An art gallery in Scotland has been attacked by the church after an exhibition inviting people to write messages on a Bible was met with “abuse” and “obscenity”, including one person writing “f*** the bible”.
The exhibition was created by artists Anthony Schrag and David Malone, in association with organisations representing gay Christians and Muslims.
Held at the Gallery of Modern Art in Glasgow, the idea was originally proposed by the Metropolitan Community Church as a way to “reclaim the Bible as a sacred text.”
The church itself had suggested the “interactive” Bible and pens, which included a message saying: “If you feel you have been excluded from the Bible, please write your way back into it”.
But the group was shocked when visitors left such comments as “This is all sexist pish, so disregard it all.”
One contributor wrote on the first page of the Book of Genesis: “I am Bi, Female & Proud. I want no god who is disappointed in this.”
Jane Clarke, a minister of the community church, said that she regretted the insults.
Speaking to The Times, she said: “The Bible should never be used like that. It was our intention to reclaim it as a sacred text.”

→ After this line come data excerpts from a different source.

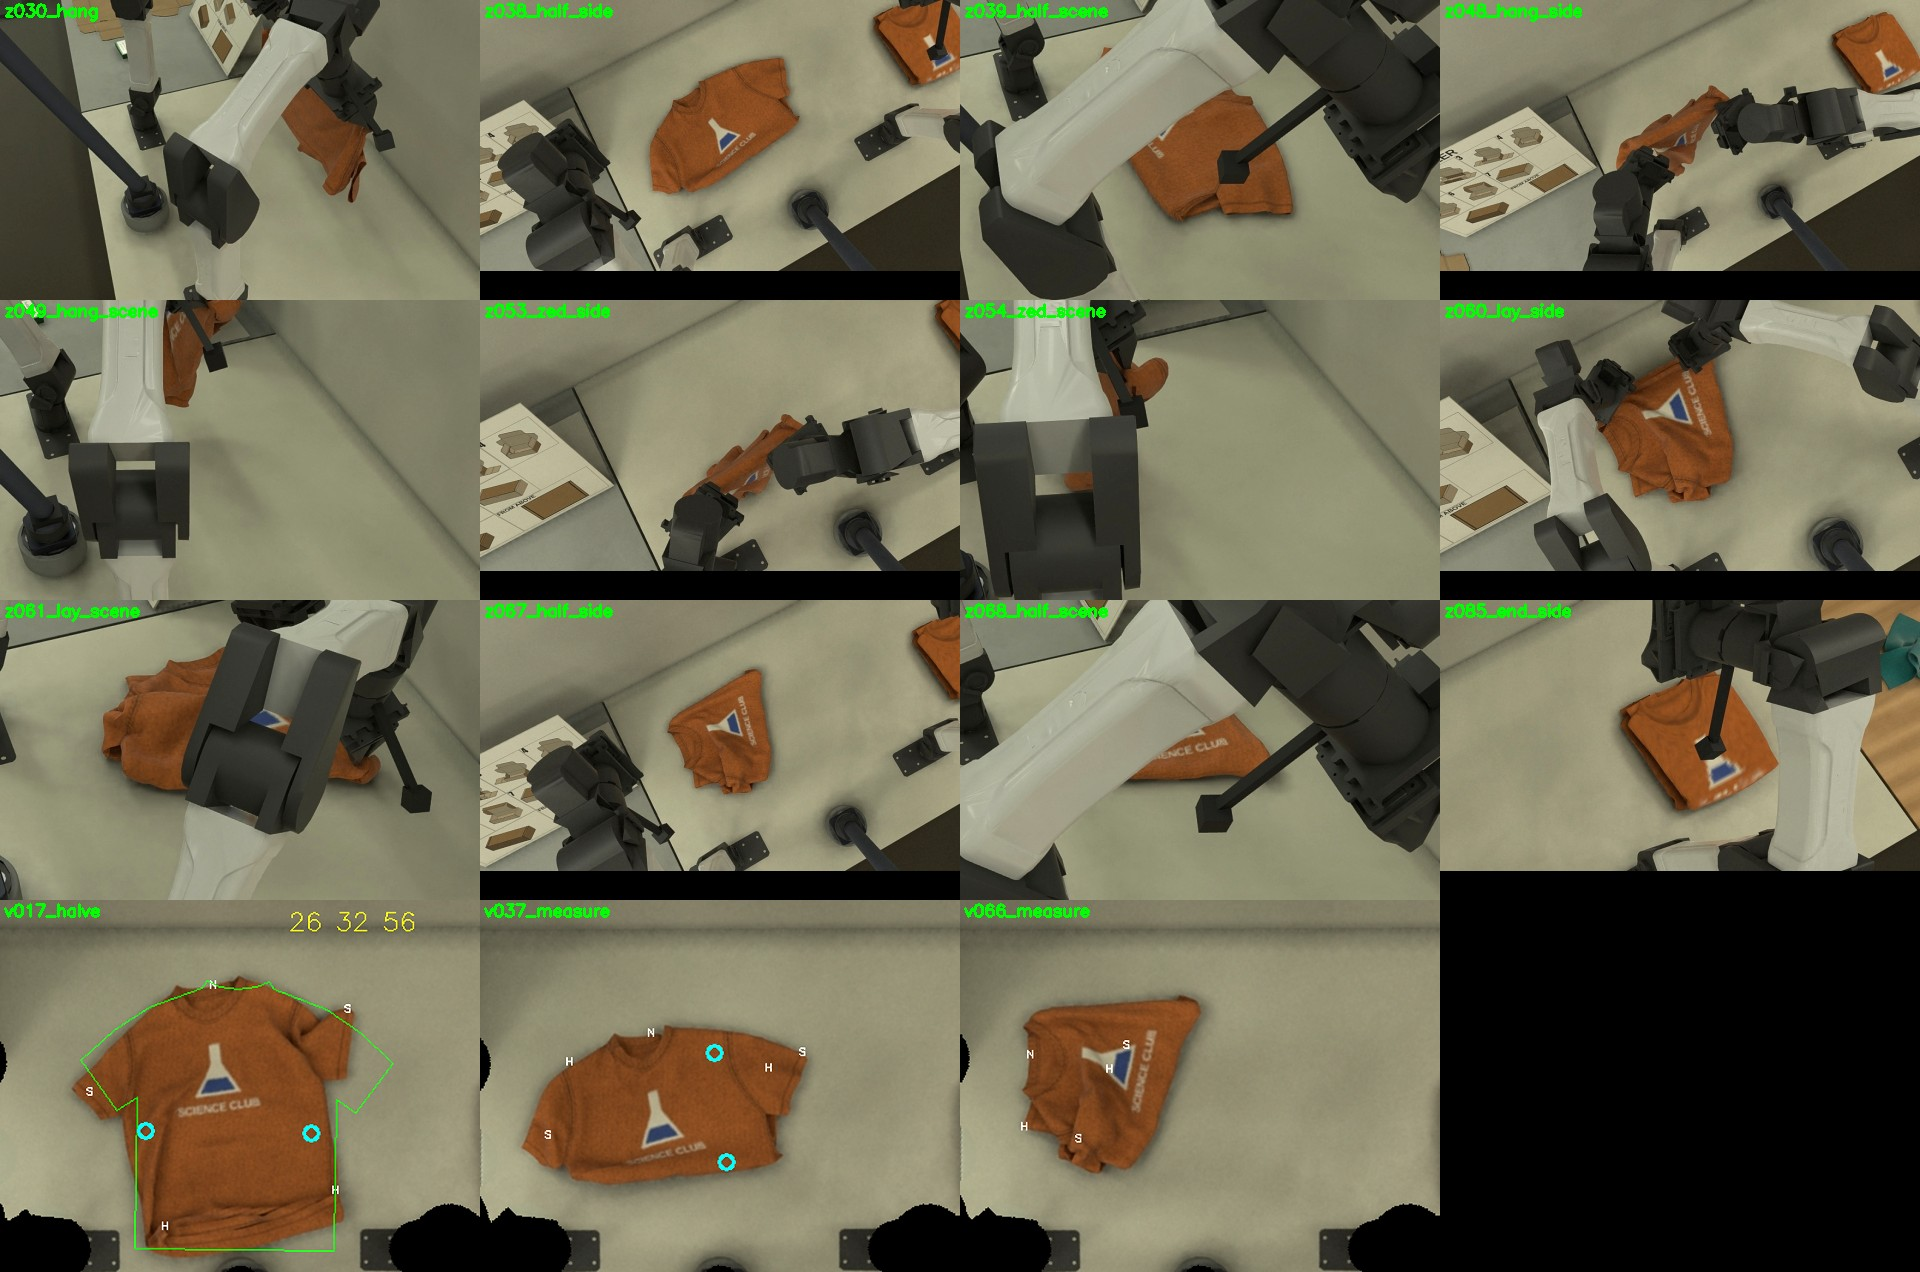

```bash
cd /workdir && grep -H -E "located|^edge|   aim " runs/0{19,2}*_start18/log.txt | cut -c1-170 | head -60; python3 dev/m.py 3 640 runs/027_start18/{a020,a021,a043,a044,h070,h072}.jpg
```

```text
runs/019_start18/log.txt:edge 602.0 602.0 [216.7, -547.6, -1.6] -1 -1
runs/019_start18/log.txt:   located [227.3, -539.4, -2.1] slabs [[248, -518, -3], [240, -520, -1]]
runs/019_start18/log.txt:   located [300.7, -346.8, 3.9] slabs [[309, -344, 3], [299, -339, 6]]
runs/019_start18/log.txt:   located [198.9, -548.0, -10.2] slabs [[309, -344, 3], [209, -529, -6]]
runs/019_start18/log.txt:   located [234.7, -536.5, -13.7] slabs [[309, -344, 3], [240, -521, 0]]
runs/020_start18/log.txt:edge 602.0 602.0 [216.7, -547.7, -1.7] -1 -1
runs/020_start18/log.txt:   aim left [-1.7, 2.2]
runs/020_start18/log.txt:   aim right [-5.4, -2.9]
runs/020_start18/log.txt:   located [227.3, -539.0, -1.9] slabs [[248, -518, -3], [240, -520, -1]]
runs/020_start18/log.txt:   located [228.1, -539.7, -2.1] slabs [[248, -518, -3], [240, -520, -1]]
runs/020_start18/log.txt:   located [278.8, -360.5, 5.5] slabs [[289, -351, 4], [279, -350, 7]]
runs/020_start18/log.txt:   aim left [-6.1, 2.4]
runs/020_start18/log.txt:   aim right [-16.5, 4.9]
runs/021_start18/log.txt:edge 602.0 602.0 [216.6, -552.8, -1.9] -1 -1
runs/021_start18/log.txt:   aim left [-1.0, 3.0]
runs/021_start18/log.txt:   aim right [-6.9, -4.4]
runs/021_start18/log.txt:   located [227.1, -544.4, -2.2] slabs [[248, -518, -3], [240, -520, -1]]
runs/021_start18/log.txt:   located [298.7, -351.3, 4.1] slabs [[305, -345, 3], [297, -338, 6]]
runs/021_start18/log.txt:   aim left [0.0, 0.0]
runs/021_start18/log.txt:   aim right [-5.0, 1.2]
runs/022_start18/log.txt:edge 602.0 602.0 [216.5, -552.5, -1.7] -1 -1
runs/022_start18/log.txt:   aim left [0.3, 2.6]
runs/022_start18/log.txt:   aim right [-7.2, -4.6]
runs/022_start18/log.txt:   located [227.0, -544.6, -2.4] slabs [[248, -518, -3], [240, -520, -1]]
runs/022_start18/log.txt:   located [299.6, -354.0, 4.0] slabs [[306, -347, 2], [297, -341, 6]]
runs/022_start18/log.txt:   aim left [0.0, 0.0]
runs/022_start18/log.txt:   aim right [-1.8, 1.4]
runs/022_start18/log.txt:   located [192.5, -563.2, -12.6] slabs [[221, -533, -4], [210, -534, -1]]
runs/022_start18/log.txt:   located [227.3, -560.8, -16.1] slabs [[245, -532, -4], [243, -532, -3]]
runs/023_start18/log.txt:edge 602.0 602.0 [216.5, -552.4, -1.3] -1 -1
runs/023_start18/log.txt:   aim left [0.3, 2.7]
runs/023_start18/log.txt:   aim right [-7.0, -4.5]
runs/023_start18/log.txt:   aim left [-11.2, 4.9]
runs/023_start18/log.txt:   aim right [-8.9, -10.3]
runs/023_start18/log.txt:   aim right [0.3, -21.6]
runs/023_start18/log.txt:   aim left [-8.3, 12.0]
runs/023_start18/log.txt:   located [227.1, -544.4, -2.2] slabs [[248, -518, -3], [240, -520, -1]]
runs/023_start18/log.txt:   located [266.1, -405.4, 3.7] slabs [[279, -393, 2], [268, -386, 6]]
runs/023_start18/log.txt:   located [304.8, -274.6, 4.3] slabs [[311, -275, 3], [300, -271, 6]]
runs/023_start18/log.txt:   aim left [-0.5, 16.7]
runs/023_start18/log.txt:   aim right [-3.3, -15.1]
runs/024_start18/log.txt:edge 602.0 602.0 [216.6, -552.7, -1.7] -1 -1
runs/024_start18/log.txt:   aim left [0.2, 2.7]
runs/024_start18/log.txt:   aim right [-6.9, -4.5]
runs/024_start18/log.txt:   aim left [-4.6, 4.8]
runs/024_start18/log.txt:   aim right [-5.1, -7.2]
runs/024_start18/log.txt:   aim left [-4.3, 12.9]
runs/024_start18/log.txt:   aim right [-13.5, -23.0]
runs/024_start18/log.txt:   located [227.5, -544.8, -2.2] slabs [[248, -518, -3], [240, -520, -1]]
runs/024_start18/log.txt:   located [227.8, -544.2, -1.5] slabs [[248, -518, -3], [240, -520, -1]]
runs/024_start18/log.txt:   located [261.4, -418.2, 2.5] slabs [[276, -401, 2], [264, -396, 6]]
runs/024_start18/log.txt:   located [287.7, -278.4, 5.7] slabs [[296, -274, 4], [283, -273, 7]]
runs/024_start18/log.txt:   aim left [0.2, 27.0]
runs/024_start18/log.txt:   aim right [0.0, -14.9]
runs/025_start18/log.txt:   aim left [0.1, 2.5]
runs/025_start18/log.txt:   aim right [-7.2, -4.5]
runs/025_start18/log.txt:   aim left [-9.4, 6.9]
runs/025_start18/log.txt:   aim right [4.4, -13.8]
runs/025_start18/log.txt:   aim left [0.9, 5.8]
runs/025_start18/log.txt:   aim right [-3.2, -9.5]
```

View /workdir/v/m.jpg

While the exhibition’s supporters insist that it promotes “inclusivity” and should break down the barriers between religion and the LGBT community, most contributors have, instead, spoken out with their views.
The producers of the exhibition, called ‘Untitled 2009’, have said that the most offensive messages will be removed.
Mr Schrag said: “Any offensive things that have been written are not the point of the work.”
He added: “It was an open gesture. Are those who say they are upset offended by the things that people write, or just by the very notion that someone should write on a Bible?”
He defended the work, stating: “If we are to open up the Bible for discussion, surely we have to invite people to speak out. Art allows us to discuss difficult things.”
Another feature of the exhibition involved a video of a performance artist, Roxanne Claxton, tearing out pages of the Bible and stuffing them into her bra, knickers and mouth.
The film was called “the word as power”.
Mr Schrag said: “Roxanne gave a performance where she ate a Bible and it became part of her.”
A spokesman for the Church of Scotland said it condemned any sacrilegious act and stated: “We would discourage anyone from defacing the Bible.”